Translation:They have not sung songs with us.

October 4, 2014

8 Comments


https://www.duolingo.com/profile/maarjaseire

Why is the Dutch noun negation "geen" (="no, any") translated with verb negation "not" (="niet") in English? I've seen it few other times in Duolingo and I'm just wondering if there is a rule I have missed.


https://www.duolingo.com/profile/Soglio

You could say "They have sung no songs with us," and it's correct in English, though it's a little less common and may provide just a little more emphasis.

It's just a slight difference in the way the languages work.

Initially, for example, I had a devil of a time with "kein" in German. When people explained that you only use "nicht" (or "niet") to negate a verb, I said, "But I WAS negating the verb - "sing"!"

Then I realized I was arguing with an entire language, shut my mouth, and tried to wrap my head around it. Eventually, I got it. Most of the time, anyway. ;-)


https://www.duolingo.com/profile/mreaderclt

I was wondering the same thing.

I will try "They have sung no songs with us" the next time I don't mind risking a point.


https://www.duolingo.com/profile/Db243

"(little) song" would be a ditty fyi ;-}


https://www.duolingo.com/profile/letsrockltd

As far as I can tell, Duolingo usually allows you to translate Dutch sentences in the perfect tense into the English present perfect or past simple.

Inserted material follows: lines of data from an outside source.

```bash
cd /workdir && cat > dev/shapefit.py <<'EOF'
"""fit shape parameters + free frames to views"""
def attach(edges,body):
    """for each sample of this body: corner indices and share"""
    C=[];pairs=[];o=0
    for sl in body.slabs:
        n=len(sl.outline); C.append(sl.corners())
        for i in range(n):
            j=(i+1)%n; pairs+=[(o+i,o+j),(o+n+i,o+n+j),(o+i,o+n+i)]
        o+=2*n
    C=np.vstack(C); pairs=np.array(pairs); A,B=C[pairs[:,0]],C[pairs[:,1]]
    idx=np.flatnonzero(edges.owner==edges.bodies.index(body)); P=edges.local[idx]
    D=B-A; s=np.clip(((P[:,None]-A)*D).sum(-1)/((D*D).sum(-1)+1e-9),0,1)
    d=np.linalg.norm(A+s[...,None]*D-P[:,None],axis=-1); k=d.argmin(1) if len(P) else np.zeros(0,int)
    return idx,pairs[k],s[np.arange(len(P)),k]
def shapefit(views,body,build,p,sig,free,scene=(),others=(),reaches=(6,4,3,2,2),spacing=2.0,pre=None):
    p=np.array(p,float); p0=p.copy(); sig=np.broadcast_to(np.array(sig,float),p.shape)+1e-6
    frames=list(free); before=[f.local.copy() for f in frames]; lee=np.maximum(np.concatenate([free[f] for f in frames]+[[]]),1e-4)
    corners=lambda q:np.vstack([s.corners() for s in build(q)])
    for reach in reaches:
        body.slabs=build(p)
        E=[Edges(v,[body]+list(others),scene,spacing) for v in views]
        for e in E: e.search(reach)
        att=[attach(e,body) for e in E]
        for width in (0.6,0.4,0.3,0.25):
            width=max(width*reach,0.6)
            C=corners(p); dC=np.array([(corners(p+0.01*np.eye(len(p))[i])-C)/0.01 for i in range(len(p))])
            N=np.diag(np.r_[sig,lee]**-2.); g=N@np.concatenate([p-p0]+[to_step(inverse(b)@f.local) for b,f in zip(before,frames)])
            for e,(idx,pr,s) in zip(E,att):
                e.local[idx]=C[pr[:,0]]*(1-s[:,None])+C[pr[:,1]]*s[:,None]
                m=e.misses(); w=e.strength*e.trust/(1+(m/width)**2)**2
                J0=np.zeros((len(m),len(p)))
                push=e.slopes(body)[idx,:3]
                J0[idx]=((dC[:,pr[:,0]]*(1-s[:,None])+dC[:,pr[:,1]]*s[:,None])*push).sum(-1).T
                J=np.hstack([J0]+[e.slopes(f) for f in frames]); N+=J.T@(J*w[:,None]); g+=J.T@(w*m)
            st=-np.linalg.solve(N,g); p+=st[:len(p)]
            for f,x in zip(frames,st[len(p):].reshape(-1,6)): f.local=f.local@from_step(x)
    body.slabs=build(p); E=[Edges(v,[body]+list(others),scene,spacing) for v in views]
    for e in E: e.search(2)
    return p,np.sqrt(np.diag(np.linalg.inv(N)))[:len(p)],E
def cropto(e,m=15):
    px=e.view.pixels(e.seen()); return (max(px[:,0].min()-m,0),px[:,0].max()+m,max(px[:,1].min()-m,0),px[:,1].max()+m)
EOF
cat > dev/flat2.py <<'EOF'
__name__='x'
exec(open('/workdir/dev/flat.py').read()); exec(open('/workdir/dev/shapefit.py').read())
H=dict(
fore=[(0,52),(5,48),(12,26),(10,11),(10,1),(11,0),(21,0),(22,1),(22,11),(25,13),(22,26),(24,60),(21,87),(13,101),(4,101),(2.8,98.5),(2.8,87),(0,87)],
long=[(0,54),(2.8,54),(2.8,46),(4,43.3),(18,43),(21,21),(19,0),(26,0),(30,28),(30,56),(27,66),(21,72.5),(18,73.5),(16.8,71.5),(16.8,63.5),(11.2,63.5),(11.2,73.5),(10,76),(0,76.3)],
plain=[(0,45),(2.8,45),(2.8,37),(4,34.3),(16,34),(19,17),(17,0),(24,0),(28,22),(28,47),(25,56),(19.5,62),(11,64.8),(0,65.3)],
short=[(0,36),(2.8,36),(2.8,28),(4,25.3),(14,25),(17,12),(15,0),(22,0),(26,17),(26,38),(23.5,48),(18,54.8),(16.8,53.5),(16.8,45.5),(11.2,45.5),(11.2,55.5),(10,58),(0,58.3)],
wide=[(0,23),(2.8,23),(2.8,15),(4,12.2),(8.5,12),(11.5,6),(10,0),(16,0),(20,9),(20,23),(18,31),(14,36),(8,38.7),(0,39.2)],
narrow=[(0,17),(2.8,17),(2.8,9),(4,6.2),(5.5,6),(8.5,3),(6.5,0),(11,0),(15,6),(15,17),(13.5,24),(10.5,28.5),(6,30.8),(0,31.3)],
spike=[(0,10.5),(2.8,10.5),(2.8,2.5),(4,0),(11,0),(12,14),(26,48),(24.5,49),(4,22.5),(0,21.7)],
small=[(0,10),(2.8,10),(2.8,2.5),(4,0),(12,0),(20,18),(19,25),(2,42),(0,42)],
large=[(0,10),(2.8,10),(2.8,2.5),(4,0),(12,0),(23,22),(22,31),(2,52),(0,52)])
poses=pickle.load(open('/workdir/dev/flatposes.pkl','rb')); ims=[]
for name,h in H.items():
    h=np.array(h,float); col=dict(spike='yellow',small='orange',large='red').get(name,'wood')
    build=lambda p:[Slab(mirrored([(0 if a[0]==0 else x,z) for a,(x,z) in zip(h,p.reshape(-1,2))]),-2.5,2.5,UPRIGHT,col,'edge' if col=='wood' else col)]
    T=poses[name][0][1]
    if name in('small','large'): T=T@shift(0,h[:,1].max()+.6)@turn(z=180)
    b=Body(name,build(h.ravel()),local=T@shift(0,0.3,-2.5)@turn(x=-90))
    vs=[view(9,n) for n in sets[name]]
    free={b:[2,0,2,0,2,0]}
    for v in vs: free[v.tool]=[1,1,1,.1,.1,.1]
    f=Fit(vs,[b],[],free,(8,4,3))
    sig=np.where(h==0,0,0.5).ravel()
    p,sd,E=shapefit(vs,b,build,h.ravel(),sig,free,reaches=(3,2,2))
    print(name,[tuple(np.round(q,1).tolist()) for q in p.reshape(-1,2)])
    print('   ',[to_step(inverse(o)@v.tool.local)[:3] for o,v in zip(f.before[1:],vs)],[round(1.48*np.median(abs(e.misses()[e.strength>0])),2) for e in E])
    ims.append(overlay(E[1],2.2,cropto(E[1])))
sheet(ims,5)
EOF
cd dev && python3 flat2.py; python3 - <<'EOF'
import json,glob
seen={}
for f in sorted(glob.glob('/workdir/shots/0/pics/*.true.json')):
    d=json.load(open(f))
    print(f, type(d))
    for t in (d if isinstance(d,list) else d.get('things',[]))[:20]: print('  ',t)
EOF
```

If I understand it correctly, the rules for using the perfect tense are not as strict in Dutch as they are in English. Could someone please explain why 'They sang no songs with us' is corrected to 'They've sung no songs with us'? Bedankt!


https://www.duolingo.com/profile/redeemedrobert

Sung is not the spelling used in all English speaking areas. Where I am from, "sang" is the ONLY past tense for sing. Sung is not even in my phone's keyboard's dictionary. Sounds totally incorrect to me, too.